Un long silence s’ensuivit, pendant lequel chacun d’eux ruminait ses pensées. Inquiètes, pour Aziraphale, quant au devenir de l’Archange sans mémoire. Revanchardes, pour Crowley, qui n’était pas prêt d’oublier cet épisode, vécu aux premières loges. Pas plus que celui, raconté par l’ange, du bain d’eau bénite destiné à l’éliminer, lui. Le libraire rompit ce moment d’intense réflexion en proposant une nouvelle définition :
– “Entoure un cadeau”, en cinq lettres ?
– AMOUR, proposa le démon dans un chuchotement, en remettant subitement ses lunettes devant ses yeux.
– Je te demande pardon ?
– Je disais, RUBAN. J’ai bon ? se reprit hâtivement Crowley.
– C’est ça, sourit Aziraphale. Ça colle.
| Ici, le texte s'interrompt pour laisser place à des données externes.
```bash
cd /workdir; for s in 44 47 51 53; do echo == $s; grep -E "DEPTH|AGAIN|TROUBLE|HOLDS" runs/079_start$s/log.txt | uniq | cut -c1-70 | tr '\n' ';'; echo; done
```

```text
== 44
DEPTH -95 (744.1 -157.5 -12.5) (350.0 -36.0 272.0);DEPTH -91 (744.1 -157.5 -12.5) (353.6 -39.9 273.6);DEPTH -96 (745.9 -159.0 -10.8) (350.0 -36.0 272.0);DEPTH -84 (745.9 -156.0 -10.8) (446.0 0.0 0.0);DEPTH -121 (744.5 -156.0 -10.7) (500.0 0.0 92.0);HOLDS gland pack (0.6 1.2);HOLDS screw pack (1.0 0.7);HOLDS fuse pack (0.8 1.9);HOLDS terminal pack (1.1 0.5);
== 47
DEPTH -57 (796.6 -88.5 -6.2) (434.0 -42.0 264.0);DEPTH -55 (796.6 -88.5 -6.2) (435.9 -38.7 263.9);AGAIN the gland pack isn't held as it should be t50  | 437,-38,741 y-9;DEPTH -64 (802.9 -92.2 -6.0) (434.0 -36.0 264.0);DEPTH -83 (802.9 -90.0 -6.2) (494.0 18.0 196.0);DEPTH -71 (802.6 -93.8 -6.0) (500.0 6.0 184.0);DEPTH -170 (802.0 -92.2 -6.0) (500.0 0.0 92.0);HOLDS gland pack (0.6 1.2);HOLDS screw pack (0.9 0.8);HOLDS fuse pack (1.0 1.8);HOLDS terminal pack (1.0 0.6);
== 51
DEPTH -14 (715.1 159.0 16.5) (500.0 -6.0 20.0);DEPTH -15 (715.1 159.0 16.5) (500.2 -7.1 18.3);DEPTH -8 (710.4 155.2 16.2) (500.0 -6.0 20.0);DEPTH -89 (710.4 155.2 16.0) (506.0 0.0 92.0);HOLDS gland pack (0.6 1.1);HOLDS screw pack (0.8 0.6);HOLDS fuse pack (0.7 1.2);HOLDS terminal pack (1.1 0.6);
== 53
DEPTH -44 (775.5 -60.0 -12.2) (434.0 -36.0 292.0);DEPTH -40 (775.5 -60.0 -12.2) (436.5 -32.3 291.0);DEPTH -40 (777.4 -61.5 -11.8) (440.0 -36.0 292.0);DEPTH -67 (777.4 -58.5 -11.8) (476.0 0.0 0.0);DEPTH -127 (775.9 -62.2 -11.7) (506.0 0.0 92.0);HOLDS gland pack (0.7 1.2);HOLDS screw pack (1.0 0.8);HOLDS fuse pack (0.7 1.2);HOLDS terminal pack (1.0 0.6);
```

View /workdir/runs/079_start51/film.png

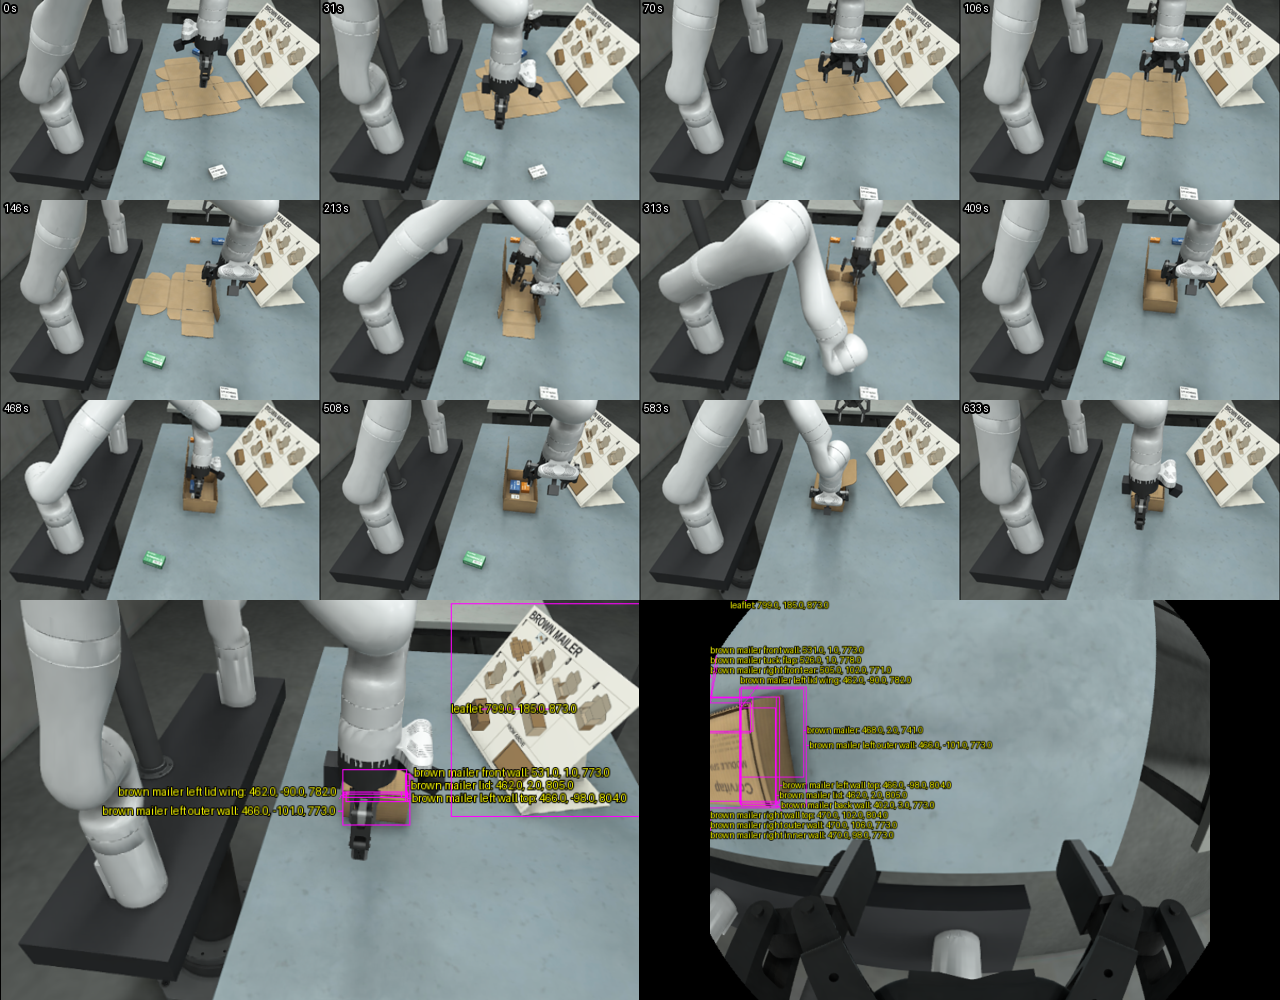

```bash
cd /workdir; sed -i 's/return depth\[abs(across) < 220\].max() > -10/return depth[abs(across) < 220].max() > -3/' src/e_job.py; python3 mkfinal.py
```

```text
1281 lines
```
Et celle-ci : “Le Père-Noël y descend” ?
– Je propose DIRTY DONKEY ! Si ça passe, évidemment !
– Non, c’est en huit lettres…
– Alors : CHEMINEE ? répondit le déchu plus sérieusement.
– Excellent, tu deviens bon ! Pour les mots, je veux dire… Et, en six lettres, avec un E en deuxième et dernière places, une fois de plus : “L’as-tu envoyée au Père-Noël ?”
– BEIGNE, proposa le démon immédiatement. Cette orgie de jouets, de cadeaux et de bouffe me rend malade. Les Saturnales, voilà qui avait de la classe, au moins ! D’accord, c’était prétexte à de somptueux repas, mais au moins l’ordre social était inversé, les maîtres servaient les esclaves, libres d’agir à leur guise pendant ces quelques jours ! On cessait le travail, et puis les cadeaux, on les fabriquait soi-même !
– Serais-tu un révolutionnaire dans l’âme ?
– Nah… Je te rappelle que la Révolution Française a bien failli avoir ta peau, tout de même !
– C’est vrai, admit Aziraphale, attendri à ce souvenir. Heureusement que tu étais dans les parages…
– Cela dit, poursuivit Crowley, je soupçonne ton camp d’avoir calé la naissance du petit bonhomme en même temps, histoire d’imposer votre vision du monde à cet univers païen. Et je suis sûr que c’est mon camp qui a inventé le vieux type bedonnant sapé tout en rouge, avec sa barbe blanche et sa hotte bourrée à ras bord d’une indécente quantité de marchandises et de jouets pour les gosses, tandis que les adultes s’empiffrent de boire et de manger.
– Je te trouve bien acerbe, très cher. Noël, c’est la naissance de Jésus, le fils que Dieu a envoyé sur terre pour…
– Ça va, ça va ! On connaît la chanson !
– Allez, poursuivons, tempéra l’ange. Puisqu’on parle de nourriture : “On l’aime aux marrons”, en cinq lettres, finissant par un E ?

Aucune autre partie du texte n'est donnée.